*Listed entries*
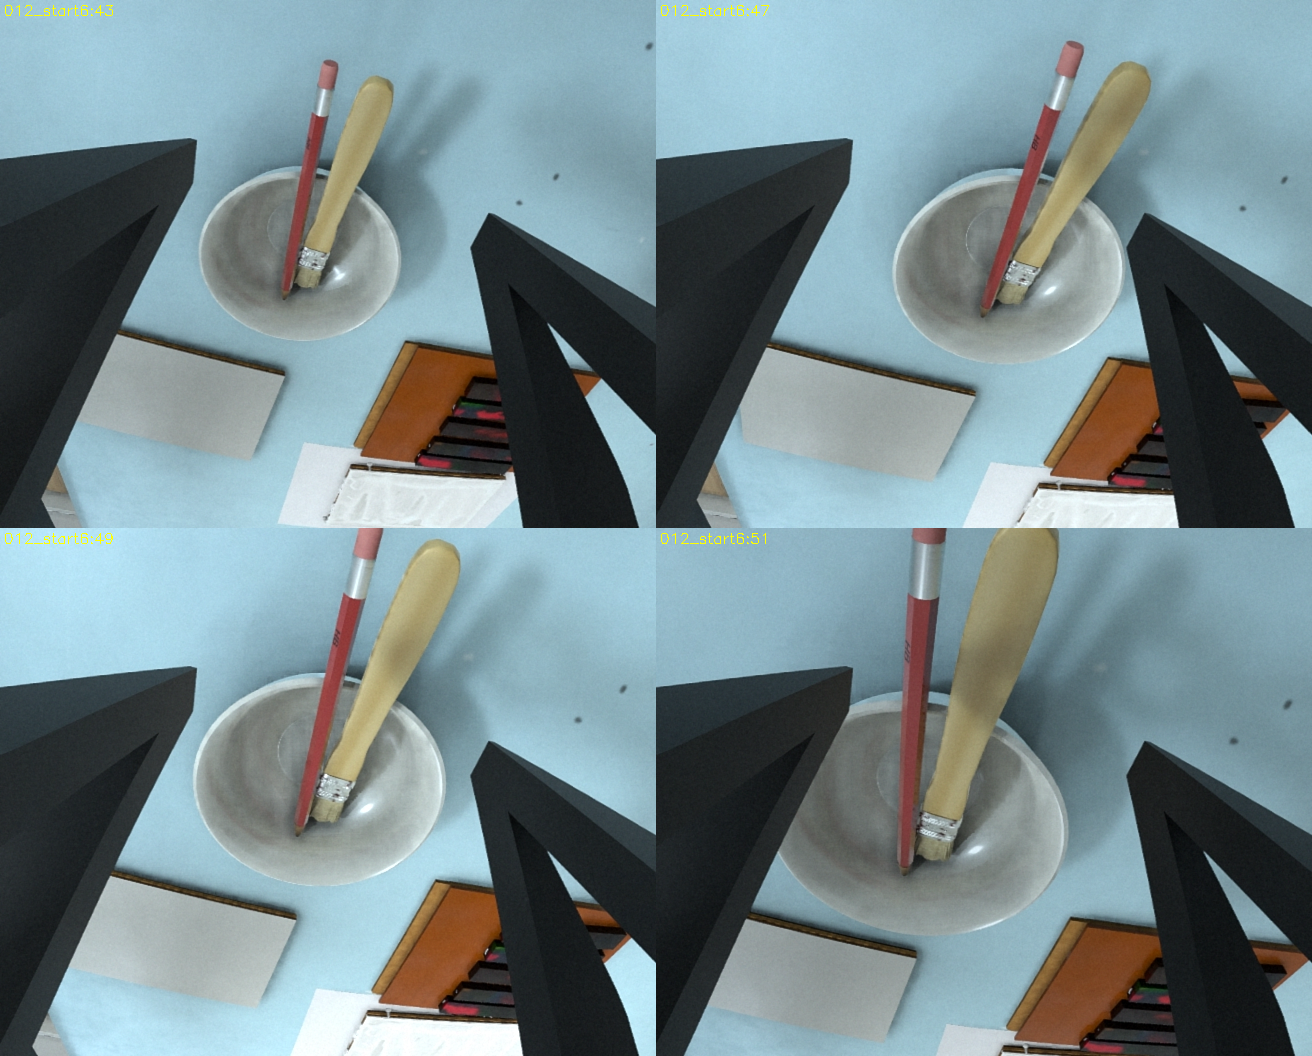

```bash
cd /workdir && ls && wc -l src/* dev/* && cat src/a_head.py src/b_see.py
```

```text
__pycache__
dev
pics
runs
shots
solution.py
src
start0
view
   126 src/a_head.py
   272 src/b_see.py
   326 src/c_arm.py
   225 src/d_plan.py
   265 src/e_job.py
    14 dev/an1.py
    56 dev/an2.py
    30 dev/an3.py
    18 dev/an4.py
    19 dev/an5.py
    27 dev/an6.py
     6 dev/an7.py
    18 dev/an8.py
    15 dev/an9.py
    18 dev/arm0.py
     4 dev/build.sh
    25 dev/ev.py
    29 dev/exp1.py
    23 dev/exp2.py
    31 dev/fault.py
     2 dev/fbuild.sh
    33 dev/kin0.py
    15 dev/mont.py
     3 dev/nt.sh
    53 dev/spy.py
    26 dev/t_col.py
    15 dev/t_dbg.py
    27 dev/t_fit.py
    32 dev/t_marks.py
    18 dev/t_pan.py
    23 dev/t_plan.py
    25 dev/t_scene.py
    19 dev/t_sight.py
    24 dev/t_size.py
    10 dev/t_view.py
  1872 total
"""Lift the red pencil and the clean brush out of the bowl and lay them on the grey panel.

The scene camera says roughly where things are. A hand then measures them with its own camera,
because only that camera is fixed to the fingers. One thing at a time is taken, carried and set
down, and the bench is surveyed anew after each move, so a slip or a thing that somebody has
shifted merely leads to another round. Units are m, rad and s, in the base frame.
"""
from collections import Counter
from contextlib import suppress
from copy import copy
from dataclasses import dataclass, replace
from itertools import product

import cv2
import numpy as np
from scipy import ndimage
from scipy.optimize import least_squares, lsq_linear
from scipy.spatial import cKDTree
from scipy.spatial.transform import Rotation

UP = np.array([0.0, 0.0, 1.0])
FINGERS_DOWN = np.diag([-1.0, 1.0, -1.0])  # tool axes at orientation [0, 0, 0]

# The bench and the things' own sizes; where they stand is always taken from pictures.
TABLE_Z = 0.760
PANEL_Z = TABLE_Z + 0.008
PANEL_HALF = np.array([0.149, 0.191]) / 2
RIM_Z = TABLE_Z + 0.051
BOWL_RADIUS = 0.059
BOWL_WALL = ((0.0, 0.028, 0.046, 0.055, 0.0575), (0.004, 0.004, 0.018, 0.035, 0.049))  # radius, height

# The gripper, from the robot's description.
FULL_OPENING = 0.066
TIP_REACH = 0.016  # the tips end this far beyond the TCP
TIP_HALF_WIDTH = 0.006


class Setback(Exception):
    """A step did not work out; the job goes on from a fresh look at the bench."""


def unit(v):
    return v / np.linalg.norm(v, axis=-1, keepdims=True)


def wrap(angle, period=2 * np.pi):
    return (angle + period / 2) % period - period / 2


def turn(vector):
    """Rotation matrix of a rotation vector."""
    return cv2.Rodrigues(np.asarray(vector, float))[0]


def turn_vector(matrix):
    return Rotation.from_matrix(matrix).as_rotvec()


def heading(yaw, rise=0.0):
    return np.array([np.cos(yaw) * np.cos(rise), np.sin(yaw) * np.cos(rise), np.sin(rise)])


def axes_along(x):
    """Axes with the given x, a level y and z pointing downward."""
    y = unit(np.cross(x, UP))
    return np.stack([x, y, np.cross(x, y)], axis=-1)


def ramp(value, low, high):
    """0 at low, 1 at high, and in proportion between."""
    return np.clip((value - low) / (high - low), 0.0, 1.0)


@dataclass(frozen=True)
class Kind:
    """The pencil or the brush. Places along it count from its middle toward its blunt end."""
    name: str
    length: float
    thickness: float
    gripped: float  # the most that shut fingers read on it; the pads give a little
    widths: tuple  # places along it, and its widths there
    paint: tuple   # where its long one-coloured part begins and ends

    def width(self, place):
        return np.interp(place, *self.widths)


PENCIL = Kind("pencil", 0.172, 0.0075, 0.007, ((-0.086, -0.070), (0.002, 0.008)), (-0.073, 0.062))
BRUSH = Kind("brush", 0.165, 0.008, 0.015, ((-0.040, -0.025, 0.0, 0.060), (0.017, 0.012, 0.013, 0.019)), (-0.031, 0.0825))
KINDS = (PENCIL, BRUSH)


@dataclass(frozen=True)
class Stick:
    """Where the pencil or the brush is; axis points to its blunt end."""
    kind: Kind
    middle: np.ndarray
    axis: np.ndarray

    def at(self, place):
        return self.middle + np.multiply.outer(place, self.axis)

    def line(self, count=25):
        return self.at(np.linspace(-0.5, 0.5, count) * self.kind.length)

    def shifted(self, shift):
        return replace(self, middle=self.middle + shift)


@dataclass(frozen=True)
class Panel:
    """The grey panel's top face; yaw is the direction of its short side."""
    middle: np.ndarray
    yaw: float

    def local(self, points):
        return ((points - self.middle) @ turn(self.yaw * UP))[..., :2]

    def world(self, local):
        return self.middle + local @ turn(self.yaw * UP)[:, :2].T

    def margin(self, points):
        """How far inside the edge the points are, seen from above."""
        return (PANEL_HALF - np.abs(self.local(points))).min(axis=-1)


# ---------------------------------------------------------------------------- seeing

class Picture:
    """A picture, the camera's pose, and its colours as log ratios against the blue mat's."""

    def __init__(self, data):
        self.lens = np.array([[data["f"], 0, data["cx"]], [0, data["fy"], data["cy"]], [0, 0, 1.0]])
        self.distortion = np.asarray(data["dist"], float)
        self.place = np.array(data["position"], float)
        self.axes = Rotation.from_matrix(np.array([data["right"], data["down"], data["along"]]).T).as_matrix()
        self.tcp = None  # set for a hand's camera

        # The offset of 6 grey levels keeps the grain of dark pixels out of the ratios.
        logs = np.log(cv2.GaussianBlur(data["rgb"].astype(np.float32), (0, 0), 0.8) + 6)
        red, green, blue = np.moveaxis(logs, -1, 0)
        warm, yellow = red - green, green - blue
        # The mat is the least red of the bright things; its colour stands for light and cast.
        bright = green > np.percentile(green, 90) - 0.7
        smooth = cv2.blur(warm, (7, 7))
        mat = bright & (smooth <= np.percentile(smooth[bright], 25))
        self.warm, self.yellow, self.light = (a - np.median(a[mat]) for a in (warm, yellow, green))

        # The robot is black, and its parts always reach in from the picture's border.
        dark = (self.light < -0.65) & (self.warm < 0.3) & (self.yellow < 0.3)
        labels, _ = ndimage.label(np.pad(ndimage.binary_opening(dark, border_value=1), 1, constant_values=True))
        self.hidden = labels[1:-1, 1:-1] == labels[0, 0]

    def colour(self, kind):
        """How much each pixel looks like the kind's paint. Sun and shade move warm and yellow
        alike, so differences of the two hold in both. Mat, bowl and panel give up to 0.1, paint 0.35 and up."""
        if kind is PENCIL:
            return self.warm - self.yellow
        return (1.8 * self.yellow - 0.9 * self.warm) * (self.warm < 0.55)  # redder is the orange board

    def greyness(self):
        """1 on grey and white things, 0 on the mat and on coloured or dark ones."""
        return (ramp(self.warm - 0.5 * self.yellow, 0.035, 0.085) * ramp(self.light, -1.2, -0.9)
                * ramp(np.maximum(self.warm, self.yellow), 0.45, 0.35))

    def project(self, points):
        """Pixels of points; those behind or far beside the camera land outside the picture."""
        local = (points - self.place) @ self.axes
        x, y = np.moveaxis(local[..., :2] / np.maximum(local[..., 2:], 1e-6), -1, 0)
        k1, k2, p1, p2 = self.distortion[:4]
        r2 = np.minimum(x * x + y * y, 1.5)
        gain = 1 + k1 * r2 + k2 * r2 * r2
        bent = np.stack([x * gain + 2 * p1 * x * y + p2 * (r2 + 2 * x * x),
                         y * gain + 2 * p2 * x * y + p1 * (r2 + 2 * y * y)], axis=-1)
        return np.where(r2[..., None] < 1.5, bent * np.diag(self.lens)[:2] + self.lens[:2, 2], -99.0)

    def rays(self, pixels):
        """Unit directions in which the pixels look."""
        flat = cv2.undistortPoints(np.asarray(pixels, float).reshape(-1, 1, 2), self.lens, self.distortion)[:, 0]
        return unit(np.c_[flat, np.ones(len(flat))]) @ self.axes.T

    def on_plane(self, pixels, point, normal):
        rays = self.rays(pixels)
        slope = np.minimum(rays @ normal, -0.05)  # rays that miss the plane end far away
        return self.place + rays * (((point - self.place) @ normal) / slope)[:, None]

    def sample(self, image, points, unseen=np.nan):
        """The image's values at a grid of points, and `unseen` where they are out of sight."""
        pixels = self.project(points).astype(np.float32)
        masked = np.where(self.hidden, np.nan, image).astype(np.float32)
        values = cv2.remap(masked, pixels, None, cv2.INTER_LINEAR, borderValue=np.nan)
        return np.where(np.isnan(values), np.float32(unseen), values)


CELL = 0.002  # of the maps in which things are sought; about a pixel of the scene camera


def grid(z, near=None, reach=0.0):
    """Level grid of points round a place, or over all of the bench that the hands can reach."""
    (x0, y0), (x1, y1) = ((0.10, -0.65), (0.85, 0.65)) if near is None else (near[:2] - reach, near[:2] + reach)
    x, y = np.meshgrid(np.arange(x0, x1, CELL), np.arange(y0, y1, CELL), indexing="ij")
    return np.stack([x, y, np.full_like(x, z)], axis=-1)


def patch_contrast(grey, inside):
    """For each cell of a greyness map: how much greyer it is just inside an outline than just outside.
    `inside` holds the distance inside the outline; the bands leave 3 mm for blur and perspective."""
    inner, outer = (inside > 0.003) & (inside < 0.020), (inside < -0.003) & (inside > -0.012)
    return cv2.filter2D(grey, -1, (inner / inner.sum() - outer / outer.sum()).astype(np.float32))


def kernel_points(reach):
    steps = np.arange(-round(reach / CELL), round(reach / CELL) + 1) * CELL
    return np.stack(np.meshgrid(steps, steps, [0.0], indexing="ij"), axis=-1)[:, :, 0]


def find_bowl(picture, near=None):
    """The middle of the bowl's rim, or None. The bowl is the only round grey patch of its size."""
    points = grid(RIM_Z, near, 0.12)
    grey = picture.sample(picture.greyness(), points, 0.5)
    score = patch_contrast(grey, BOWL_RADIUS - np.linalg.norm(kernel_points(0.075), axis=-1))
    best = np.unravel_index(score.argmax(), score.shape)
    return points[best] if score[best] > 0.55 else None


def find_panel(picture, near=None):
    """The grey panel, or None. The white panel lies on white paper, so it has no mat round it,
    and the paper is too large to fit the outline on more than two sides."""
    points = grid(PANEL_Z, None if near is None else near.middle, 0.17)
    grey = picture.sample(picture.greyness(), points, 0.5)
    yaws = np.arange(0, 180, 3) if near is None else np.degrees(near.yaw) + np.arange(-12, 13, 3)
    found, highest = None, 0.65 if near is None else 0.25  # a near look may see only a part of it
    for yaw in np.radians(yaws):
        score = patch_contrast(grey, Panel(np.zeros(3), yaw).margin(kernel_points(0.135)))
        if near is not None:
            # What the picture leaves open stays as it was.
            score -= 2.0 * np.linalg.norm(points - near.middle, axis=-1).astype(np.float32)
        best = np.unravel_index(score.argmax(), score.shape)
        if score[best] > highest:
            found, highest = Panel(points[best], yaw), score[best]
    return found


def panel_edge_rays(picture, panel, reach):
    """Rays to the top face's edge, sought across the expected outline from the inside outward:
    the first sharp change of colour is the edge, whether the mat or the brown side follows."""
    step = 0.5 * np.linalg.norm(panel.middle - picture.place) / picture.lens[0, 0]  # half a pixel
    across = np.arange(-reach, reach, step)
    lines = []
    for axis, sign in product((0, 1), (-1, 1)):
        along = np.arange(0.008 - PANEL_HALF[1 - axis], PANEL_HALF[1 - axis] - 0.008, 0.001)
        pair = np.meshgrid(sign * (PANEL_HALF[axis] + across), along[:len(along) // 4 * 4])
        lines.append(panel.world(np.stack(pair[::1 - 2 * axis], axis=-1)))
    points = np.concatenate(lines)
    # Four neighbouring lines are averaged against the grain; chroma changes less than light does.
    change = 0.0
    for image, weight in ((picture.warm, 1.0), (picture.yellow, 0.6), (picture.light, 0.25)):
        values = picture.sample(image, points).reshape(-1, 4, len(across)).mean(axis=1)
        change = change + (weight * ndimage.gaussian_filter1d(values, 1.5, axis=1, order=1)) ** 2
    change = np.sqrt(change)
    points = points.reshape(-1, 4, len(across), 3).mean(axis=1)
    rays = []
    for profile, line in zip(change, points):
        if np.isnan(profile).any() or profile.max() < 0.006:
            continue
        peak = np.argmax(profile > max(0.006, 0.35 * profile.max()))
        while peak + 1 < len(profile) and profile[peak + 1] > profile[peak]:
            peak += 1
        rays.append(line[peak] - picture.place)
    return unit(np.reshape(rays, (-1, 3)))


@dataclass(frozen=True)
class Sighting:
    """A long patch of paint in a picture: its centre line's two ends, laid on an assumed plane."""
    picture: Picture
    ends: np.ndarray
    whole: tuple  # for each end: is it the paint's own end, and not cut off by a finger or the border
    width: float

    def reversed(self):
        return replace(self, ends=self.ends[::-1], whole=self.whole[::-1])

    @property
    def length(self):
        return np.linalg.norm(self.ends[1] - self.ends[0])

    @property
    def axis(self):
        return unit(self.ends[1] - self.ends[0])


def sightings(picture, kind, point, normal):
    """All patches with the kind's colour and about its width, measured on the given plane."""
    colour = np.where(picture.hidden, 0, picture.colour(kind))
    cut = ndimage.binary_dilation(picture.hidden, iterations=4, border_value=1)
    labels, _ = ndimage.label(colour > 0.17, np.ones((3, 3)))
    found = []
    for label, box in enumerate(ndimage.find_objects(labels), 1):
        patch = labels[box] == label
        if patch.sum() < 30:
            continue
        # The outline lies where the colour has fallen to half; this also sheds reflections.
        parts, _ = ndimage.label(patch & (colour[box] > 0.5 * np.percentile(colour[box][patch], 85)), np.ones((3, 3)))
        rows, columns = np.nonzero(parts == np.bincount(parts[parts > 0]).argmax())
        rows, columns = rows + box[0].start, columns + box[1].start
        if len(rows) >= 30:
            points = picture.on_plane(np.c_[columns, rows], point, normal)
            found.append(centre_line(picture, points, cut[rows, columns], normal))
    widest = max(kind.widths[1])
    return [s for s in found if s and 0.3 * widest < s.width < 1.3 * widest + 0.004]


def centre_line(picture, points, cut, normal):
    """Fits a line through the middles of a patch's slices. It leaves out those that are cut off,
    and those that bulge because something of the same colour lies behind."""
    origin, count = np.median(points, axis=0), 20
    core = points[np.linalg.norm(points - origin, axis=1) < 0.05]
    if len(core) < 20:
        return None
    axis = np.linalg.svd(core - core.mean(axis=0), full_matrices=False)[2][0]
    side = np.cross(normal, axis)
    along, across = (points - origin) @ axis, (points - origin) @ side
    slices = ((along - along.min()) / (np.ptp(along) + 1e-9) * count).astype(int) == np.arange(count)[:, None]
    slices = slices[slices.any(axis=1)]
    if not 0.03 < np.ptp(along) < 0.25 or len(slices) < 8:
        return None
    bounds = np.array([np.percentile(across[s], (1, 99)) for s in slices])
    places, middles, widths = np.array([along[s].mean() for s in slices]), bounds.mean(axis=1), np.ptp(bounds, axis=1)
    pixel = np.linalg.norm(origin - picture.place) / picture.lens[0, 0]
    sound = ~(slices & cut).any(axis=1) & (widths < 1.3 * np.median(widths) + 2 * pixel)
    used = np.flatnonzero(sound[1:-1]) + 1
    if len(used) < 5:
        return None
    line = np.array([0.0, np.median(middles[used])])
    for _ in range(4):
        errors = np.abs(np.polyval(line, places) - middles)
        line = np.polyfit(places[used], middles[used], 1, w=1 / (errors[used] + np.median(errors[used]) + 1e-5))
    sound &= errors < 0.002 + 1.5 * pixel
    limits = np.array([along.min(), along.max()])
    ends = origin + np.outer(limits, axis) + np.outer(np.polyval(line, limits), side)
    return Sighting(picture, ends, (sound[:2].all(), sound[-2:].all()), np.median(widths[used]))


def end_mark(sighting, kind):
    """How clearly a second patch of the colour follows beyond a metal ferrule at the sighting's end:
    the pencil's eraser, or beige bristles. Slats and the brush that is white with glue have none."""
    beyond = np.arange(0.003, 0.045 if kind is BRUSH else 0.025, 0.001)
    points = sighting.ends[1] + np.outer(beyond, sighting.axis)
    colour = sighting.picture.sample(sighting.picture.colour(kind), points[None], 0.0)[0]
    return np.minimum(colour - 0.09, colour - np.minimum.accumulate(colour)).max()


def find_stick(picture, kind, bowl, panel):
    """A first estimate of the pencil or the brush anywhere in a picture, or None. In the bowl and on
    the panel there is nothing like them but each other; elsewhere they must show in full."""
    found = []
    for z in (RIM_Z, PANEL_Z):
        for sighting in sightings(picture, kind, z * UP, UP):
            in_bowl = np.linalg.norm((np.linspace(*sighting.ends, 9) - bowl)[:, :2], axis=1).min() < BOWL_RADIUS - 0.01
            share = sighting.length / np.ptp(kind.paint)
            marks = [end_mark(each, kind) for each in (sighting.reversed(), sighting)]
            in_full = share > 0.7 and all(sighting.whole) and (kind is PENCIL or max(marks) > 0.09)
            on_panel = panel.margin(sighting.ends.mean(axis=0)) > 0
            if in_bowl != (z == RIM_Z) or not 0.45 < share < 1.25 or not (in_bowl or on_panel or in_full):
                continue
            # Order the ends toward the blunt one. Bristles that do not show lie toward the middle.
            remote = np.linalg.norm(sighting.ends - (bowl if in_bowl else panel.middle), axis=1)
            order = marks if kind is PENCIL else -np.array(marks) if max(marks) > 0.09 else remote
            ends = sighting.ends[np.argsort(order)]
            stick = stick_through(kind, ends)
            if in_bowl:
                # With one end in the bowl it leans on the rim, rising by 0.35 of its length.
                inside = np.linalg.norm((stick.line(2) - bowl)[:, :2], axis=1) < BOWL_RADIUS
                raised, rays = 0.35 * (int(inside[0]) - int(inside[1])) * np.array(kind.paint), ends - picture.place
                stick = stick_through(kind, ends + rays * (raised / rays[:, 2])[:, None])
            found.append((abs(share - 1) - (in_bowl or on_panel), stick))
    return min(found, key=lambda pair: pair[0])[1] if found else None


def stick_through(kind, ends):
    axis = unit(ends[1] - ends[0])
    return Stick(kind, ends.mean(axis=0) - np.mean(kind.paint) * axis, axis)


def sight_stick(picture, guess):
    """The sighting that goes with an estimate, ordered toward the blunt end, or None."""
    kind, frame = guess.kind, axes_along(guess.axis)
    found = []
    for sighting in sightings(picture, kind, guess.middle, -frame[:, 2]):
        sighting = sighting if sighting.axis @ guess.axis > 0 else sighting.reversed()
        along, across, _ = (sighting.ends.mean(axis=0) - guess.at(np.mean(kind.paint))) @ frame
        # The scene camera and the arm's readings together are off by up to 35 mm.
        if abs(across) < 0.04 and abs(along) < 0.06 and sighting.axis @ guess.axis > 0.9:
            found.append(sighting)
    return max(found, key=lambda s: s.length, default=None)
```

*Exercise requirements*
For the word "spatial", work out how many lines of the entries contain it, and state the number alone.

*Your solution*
2